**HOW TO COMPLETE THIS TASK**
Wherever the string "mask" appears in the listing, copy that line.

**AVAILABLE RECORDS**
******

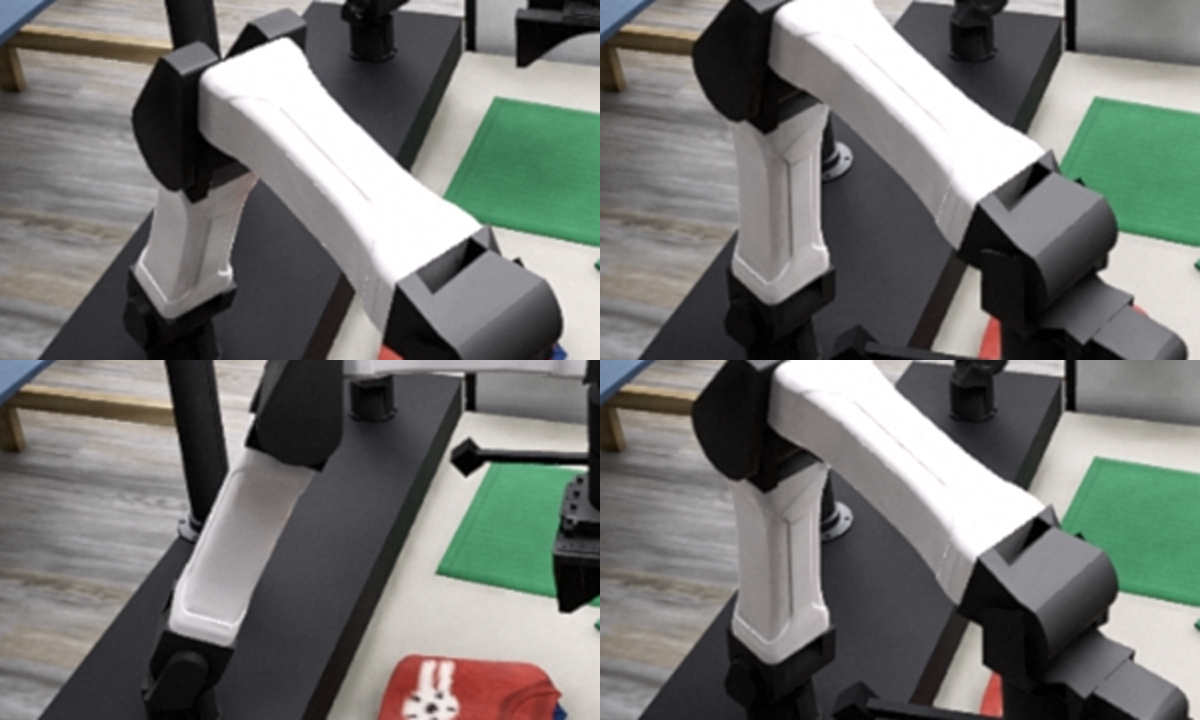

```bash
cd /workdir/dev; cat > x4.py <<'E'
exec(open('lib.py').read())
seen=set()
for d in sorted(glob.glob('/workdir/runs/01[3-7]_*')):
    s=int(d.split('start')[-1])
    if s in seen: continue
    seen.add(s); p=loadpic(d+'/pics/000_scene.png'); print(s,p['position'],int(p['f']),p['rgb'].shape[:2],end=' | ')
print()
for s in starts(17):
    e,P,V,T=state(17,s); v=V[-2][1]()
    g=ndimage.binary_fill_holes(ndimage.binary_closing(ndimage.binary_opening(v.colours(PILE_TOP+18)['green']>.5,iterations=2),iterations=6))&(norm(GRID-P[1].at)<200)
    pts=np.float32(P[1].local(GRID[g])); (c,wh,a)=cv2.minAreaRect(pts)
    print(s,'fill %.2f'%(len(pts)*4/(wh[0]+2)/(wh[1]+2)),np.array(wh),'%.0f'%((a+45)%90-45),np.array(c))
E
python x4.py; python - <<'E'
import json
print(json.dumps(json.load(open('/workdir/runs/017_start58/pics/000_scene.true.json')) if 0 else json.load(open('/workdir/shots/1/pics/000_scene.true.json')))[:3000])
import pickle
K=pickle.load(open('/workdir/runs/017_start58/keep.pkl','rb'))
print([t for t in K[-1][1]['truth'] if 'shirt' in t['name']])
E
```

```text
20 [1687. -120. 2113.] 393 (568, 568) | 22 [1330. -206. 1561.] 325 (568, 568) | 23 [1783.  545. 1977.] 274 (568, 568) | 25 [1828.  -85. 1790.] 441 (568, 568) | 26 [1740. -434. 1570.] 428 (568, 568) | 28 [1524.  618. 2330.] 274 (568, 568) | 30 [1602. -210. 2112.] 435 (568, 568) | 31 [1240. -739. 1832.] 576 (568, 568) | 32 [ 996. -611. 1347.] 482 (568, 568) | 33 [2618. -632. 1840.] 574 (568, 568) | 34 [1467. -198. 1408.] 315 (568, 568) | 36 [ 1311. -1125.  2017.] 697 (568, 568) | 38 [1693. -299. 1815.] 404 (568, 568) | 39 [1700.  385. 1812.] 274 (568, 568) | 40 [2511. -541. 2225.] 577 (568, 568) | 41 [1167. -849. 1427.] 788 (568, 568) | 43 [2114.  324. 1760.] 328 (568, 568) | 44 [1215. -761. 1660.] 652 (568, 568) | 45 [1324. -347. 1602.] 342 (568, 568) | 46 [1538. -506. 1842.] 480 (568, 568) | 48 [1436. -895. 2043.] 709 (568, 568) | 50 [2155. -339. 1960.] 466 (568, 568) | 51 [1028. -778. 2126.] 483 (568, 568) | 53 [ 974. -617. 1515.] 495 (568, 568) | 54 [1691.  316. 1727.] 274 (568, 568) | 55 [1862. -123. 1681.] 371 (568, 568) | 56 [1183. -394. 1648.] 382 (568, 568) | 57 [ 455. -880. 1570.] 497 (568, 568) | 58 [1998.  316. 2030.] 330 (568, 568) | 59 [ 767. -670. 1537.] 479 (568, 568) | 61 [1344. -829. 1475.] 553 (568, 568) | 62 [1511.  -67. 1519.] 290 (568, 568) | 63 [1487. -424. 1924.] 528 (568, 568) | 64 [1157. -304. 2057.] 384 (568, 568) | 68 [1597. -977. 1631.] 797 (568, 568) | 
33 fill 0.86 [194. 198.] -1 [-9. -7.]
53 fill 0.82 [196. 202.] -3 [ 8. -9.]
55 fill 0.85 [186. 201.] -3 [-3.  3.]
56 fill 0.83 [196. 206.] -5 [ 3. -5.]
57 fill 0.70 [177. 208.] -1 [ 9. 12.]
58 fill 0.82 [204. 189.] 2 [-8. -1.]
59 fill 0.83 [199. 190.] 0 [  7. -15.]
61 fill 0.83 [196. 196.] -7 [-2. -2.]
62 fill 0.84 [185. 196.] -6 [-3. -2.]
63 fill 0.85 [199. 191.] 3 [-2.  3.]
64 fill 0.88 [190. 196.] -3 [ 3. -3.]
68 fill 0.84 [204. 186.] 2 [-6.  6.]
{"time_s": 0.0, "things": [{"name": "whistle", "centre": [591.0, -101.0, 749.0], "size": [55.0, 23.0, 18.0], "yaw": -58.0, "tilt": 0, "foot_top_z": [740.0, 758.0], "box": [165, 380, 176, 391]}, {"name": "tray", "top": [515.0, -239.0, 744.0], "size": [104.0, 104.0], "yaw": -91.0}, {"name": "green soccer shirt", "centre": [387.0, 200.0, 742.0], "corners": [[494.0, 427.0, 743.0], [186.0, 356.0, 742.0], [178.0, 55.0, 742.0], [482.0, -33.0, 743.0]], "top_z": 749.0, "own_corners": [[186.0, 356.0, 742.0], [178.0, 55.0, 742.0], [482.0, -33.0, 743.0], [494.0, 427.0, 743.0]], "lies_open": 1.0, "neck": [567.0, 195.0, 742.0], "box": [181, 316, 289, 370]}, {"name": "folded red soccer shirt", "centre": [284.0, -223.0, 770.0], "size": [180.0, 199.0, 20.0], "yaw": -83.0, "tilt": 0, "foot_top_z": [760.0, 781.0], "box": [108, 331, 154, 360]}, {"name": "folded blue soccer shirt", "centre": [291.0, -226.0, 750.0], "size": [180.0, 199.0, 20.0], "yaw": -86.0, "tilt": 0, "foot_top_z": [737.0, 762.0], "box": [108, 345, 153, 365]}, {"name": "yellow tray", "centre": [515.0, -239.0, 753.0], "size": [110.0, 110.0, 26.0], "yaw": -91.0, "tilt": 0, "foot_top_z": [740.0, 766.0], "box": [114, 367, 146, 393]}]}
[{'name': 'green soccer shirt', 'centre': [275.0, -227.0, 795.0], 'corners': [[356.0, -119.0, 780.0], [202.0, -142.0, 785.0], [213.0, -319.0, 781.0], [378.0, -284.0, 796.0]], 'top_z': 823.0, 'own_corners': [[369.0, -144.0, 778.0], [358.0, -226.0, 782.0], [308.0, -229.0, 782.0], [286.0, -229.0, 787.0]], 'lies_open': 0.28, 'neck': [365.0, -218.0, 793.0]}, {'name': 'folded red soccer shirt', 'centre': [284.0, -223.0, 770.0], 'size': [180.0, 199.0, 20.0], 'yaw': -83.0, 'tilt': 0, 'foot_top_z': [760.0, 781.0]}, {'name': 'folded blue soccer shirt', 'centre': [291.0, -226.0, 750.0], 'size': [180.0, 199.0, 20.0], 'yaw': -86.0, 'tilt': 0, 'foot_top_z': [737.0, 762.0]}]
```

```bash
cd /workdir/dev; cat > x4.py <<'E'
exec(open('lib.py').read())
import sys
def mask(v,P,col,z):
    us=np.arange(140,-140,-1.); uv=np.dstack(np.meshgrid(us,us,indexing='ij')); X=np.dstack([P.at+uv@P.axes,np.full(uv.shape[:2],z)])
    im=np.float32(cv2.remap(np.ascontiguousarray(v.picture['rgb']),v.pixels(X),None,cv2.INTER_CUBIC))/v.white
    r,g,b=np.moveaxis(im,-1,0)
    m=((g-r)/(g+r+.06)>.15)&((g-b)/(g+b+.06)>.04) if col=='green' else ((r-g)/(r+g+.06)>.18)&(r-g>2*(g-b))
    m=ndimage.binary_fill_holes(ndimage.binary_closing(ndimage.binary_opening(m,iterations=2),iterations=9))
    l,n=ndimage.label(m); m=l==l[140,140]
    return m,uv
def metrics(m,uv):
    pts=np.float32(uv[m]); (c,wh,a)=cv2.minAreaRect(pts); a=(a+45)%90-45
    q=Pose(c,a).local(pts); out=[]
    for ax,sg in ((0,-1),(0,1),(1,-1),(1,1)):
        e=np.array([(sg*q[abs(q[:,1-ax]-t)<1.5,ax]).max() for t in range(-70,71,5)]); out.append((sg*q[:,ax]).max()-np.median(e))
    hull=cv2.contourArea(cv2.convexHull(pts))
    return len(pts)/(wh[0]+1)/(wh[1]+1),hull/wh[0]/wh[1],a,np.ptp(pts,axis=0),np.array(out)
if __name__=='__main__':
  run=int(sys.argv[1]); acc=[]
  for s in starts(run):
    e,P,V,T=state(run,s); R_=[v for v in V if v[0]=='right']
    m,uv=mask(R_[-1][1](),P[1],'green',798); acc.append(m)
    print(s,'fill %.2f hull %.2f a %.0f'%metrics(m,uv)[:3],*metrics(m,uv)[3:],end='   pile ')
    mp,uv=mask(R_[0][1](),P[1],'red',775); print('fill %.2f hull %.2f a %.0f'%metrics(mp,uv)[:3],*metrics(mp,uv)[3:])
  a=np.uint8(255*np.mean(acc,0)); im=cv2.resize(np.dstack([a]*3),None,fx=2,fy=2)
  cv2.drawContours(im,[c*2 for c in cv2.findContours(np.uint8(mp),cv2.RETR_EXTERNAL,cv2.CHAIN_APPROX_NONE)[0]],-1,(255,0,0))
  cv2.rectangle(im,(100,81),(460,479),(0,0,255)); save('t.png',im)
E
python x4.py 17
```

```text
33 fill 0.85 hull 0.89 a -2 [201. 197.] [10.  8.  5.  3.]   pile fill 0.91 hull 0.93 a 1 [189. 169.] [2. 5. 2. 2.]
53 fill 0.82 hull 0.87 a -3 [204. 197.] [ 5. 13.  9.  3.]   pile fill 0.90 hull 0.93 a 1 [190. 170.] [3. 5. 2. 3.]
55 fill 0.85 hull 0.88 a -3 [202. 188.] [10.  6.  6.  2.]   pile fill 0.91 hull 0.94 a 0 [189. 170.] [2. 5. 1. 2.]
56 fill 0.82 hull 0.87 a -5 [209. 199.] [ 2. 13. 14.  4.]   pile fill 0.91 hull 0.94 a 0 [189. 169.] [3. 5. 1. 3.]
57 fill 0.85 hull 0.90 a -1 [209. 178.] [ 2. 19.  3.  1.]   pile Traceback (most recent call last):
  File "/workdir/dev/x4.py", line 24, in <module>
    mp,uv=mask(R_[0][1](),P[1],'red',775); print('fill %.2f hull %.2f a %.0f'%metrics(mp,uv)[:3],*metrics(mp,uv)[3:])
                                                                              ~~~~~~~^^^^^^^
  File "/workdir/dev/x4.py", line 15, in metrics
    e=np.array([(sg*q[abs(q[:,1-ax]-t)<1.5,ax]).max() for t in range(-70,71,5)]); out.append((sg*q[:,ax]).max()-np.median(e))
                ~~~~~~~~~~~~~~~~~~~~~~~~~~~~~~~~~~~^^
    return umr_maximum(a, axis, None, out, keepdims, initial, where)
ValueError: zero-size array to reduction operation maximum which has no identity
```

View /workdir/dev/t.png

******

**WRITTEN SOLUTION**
def mask(v,P,col,z):
    m,uv=mask(R_[-1][1](),P[1],'green',798); acc.append(m)
    mp,uv=mask(R_[0][1](),P[1],'red',775); print('fill %.2f hull %.2f a %.0f'%metrics(mp,uv)[:3],*metrics(mp,uv)[3:])
    mp,uv=mask(R_[0][1](),P[1],'red',775); print('fill %.2f hull %.2f a %.0f'%metrics(mp,uv)[:3],*metrics(mp,uv)[3:])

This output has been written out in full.